I'm following a proof which uses Hadamard's inequality ( $ | det(A) | \leq \prod ||(A_i) ||_2 ) $ in order to find the maximum of :
$ f : D^n \rightarrow \mathbb{R} $
$(z_1, ..., z_n ) \mapsto \prod_{1\leq i < j \leq n} |z_j - z_j |$
They find that this function attains its maximum iff $( (z_i)^{j-1} )_i $ are pairwise orthogonal and also if $ |z_i| = 1 $
Then they conclude by saying that these vectors are orthogonal iff $ z_i \overline{z_j} \in \mathbb{U}_n $ (the nth roots of unity)
Hence the maximum is attained when (z) is on the nth regular polygon.
Now if I follow this argument I get that these vectors are orthogonal if :
$ \sum_{0 \leq k \leq n-1} ( z_i \overline{z_j} )^k = 0 $ and $ |z_i \overline{z_j} | = 1 $
But not all algebraic integers with absolute value 1 are roots of unity.

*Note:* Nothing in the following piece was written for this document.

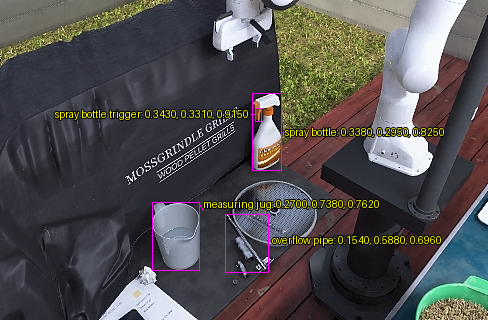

So here's my question : wouldn't n have to be prime for $ z_i \overline{z_j} $ to be nth roots of unity ? Because we know that $ \sum_{0 \leq k \leq p-1} ( X )^k $ is a cylotomic polynomial for p prime.
EDIT:
It seems that, while not being cyclotomic, the sum of powers is also zero for n non prime (and for roots different than 1) as shown here :
Sum over the powers of the roots of unity $\sum \omega_j^k$
I'll still leave this thread for those interested in Hadamard's inequality.